Phase 2: Know the theory but cannot do.
Phase 3: Can do but cannot teach.
Phase 4: Can do and also teach.
- Focus on improvement of knowledge, skills and techniques;
- Creating a training environment for self-learning based on felt needs;
- Training curriculum/tools/assessment etc. conducive to employee revitalization; and
- Training to remove employee fatigue and make work enjoyable.
- Achieve and sustain downtime due to want men at zero on critical machines;
- Achieve and sustain zero losses due to lack of knowledge/skills/techniques; and
- Aim for 100% participation in suggestion scheme.
Steps in Educating and Training Activities
- Setting policies and priorities and checking present status of education and training;
- Establish of training system for operation and maintenance skill upgradation;
- Training the employees for upgrading the operation and maintenance skills;
- Preparation of training calendar;
- Kick-off of the system for training; and
- Evaluation of activities and study of future approach.
PILLAR 7—OFFICE TPM
Office TPM should be started after activating four other pillars of TPM (JH, KK, QM, PM).

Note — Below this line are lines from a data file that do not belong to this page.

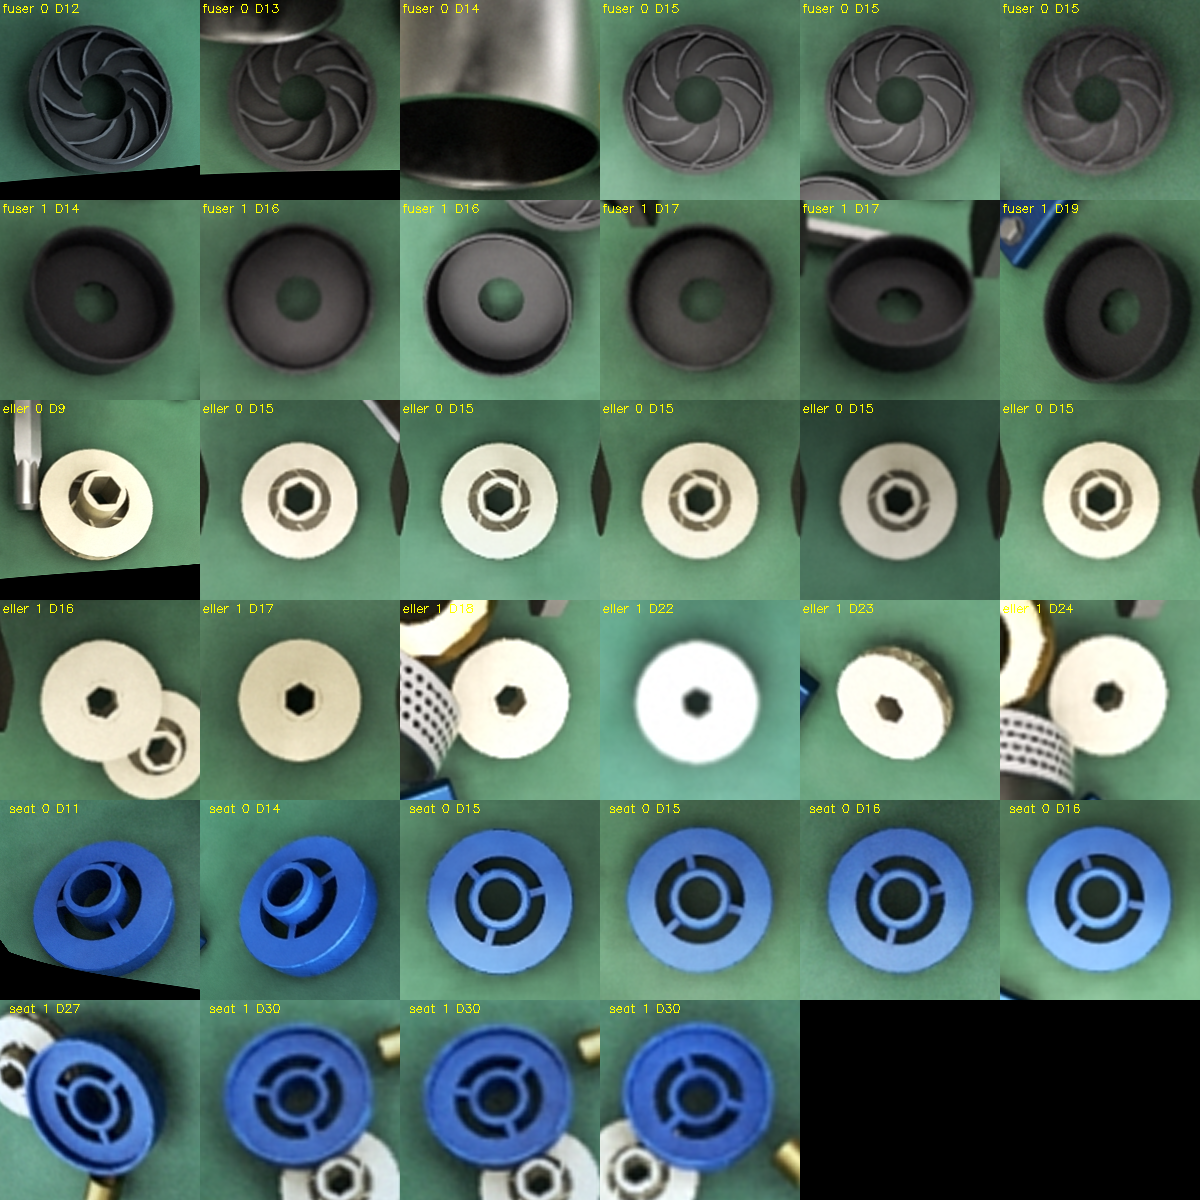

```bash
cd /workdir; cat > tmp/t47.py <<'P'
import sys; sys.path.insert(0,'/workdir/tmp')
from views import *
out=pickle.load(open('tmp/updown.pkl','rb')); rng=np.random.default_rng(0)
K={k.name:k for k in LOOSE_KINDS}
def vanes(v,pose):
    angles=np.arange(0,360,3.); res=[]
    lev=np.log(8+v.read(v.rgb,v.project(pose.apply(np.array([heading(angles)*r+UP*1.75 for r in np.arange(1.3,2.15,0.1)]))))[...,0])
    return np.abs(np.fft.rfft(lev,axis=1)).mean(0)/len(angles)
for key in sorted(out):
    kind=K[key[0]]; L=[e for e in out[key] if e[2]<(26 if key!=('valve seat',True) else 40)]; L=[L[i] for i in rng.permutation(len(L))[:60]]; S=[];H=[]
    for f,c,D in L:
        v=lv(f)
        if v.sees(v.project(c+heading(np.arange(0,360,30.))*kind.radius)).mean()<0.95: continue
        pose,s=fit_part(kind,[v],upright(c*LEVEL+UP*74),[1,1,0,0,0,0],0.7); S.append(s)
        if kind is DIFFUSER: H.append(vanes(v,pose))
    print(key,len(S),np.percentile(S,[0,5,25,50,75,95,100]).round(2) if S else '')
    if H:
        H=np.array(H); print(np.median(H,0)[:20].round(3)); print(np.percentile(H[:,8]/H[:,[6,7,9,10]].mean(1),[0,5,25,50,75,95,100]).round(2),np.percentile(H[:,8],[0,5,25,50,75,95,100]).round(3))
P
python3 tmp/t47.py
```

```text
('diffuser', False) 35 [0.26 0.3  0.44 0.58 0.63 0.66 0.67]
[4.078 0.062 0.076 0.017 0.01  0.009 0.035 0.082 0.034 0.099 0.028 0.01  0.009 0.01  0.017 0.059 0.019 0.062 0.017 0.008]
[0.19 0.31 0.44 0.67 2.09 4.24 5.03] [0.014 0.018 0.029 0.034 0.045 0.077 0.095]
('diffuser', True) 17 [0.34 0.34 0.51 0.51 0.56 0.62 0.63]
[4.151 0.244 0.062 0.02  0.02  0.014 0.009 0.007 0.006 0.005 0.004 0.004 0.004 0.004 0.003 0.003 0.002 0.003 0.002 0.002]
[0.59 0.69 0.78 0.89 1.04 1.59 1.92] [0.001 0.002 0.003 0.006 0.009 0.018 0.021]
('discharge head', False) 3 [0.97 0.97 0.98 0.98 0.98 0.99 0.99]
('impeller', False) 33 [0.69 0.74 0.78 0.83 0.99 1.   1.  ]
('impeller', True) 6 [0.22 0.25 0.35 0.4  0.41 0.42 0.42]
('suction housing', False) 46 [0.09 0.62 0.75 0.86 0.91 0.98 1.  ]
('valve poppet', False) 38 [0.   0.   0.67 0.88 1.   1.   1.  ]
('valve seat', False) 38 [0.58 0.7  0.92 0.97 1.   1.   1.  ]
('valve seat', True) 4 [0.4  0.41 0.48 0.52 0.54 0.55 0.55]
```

Office TPM must be followed to improve productivity, efficiency in the administrative functions and identify and eliminate losses. This includes analyzing processes and procedures towards increased office automation. Office TPM addresses twelve major losses. They are:
- Processing loss;
- Cost loss including in areas such as, procurement, accounts, marketing, sales leading to high inventories;
- Communication loss;
- Idle loss;
- Set-up loss;
- Accuracy loss;
- Office equipment breakdown;
- Communication channel breakdown, telephone and fax lines;
- Time spent on retrieval of information;
- Non availability of correct on-line stock status;
- Customer complaints due to logistics; and
- Expenses on emergency dispatches/purchases.
Office TPM and its Benefits
- Involvement of all people in support functions for focusing on better plant performance;
- Better utilized work area;
- Reduce repetitive work;
- Reduced inventory levels in all parts of the supply chain;
- Reduced administrative costs;
- Reduced inventory carrying cost;
- Reduction in number of files;
- Reduction of overhead costs (to include cost of non-production/non-capital equipment);
- Productivity of people in support functions;
- Reduction in breakdown of office equipment;
- Reduction of customer complaints due to logistics;
- Reduction in expenses due to emergency dispatches/purchases;
- Reduced manpower; and
- Clean and pleasant work environment.
PILLAR 8—SAFETY, HEALTH AND ENVIRONMENT
- Zero accident,
- Zero health damage, and
- Zero fires.
In this area focus is on to create a safe workplace and a surrounding area that is not damaged by our process or procedures. This pillar will play an active role in each of the other pillars on a regular basis.
A committee is constituted for this pillar, which comprises representative of officers as well as workers. The committee is headed by senior vice President (Technical). Utmost importance to safety is given in the plant. Manager (safety) is looking after functions related to safety. To create awareness among employees various competitions like safety slogans, quiz, drama, posters, etc. related to safety can be organized at regular intervals.
Today, with competition in industry at an all time high, TPM may be the only thing that stands between success and total failure for some companies. It has been proven to be a program that works. It can be adapted to work not only in industrial plants, but also in construction, building maintenance, transportation, and in a variety of other situations. Employees must be educated and convinced that TPM is not just another ‘program of the month’ and that management is totally committed to the program and the extended time frame necessary for full implementation. If everyone involved in a TPM program does his or her part, an unusually high rate of return compared to resources invested may be expected.